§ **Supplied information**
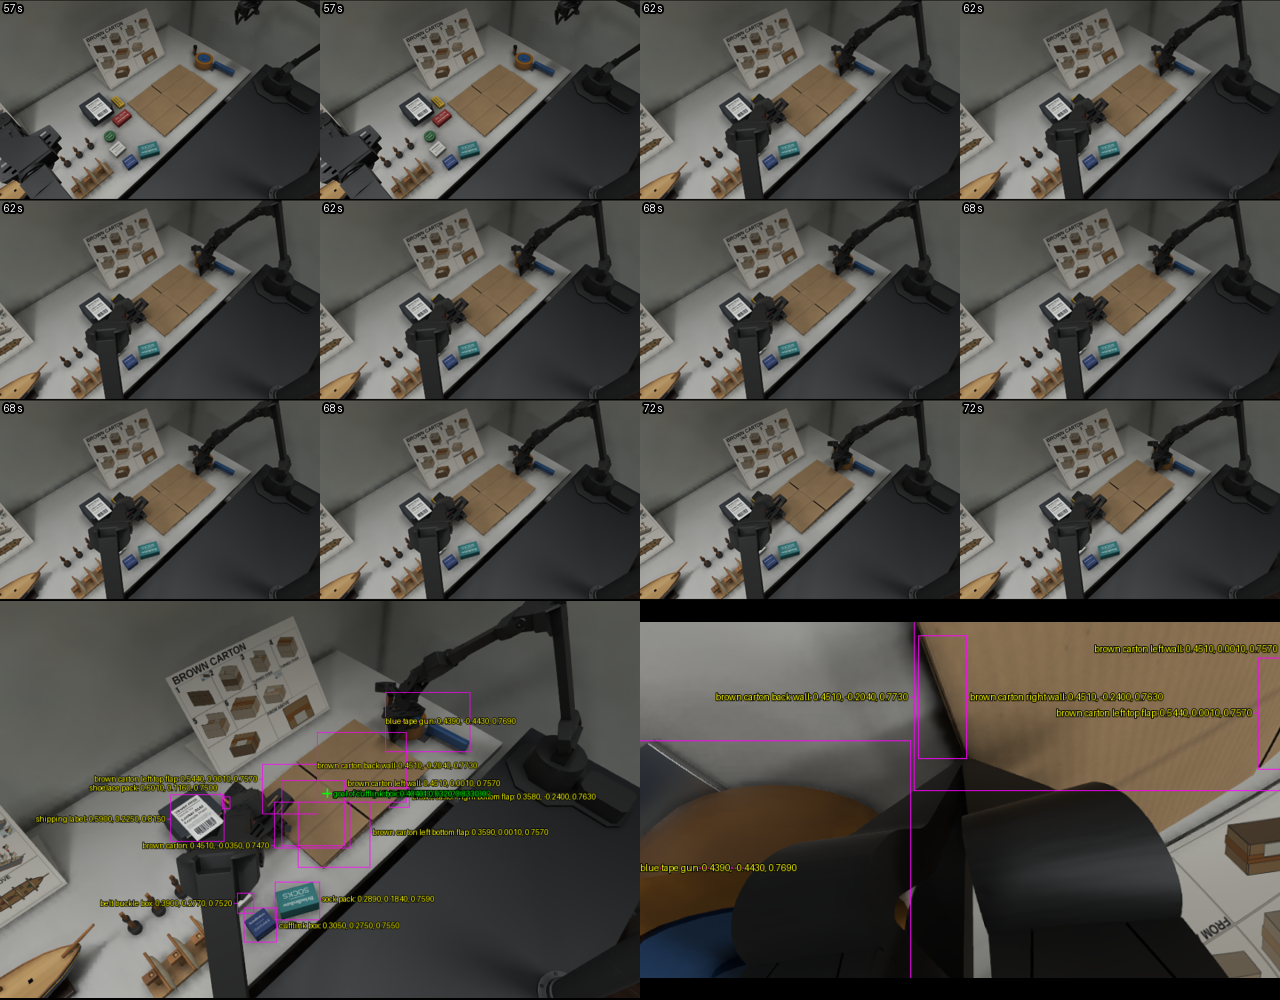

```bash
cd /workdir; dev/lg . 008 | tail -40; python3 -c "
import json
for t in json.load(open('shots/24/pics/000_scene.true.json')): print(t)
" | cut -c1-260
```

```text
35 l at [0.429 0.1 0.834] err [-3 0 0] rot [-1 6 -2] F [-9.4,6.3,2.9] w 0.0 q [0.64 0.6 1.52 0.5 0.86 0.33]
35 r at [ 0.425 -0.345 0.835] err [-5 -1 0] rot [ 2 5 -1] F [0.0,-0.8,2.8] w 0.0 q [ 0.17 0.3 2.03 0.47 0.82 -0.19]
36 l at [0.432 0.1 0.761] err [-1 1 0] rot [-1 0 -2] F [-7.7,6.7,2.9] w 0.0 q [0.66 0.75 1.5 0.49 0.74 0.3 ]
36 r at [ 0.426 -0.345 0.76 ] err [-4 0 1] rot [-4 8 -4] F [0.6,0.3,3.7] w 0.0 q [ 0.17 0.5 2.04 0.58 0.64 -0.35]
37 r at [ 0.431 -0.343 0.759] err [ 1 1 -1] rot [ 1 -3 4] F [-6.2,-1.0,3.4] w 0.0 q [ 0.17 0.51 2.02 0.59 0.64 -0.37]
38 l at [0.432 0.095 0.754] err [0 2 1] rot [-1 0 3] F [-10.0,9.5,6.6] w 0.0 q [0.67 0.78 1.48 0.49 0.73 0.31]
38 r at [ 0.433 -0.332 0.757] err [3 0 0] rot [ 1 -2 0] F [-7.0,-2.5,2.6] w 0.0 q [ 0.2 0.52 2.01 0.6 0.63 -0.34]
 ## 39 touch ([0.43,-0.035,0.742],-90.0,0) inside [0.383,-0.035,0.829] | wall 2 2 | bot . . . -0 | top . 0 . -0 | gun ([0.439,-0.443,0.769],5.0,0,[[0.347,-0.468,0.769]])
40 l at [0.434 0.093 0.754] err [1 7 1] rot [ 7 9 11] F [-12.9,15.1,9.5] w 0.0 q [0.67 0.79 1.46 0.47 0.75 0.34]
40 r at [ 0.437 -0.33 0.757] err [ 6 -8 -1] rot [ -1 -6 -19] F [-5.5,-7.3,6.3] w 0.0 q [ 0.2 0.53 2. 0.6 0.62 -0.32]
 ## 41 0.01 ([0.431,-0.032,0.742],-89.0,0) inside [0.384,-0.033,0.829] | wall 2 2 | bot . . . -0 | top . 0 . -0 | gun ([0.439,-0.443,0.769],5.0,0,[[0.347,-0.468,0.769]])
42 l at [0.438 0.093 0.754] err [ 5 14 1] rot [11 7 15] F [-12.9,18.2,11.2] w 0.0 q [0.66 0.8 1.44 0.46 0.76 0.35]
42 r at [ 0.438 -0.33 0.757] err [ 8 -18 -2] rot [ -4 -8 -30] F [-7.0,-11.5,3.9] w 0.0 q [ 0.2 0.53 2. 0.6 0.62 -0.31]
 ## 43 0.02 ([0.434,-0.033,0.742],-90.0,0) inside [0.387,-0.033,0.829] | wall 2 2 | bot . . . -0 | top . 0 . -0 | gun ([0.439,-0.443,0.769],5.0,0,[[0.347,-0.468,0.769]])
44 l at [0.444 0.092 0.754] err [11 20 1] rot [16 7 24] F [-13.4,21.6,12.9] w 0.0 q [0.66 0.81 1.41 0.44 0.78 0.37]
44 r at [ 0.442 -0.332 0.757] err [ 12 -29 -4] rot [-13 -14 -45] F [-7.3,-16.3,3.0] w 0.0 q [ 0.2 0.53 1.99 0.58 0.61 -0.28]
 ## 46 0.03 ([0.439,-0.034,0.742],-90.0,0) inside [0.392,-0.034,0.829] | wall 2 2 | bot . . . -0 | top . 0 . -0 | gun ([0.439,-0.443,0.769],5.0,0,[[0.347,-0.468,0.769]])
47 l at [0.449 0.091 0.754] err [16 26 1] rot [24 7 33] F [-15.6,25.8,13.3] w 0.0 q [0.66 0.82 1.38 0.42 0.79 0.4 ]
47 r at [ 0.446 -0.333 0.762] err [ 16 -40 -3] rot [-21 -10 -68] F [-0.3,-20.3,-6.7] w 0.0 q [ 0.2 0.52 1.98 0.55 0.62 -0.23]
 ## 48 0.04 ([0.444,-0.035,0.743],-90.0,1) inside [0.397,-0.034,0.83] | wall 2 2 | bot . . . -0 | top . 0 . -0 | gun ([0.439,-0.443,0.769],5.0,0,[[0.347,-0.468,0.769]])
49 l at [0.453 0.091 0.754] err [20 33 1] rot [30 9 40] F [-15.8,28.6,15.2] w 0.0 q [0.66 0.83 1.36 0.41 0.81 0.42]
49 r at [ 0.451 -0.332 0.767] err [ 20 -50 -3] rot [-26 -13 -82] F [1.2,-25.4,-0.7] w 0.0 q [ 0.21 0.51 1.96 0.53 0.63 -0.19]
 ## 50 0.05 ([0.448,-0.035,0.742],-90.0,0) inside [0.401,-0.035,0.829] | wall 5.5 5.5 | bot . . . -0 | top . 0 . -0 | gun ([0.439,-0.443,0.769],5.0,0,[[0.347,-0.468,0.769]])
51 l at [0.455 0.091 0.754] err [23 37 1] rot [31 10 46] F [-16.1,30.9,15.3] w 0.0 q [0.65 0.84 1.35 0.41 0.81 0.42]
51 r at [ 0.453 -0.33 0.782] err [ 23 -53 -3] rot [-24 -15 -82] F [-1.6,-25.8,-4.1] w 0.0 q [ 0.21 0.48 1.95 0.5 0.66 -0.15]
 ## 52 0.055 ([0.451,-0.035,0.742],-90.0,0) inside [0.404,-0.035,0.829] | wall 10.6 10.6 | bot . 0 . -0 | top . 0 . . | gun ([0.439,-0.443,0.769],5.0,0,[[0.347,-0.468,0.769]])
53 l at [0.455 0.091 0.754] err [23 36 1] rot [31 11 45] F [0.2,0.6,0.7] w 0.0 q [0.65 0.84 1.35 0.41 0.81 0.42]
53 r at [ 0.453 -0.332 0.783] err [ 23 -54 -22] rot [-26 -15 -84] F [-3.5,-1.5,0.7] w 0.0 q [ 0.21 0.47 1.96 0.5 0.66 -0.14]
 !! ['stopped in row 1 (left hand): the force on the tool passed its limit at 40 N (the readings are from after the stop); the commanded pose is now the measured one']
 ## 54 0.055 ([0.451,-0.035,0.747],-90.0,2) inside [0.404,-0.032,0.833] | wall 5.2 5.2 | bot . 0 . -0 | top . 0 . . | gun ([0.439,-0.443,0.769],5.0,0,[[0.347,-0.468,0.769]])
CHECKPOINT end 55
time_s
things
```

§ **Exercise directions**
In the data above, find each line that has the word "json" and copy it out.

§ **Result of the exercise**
import json
for t in json.load(open('shots/24/pics/000_scene.true.json')): print(t)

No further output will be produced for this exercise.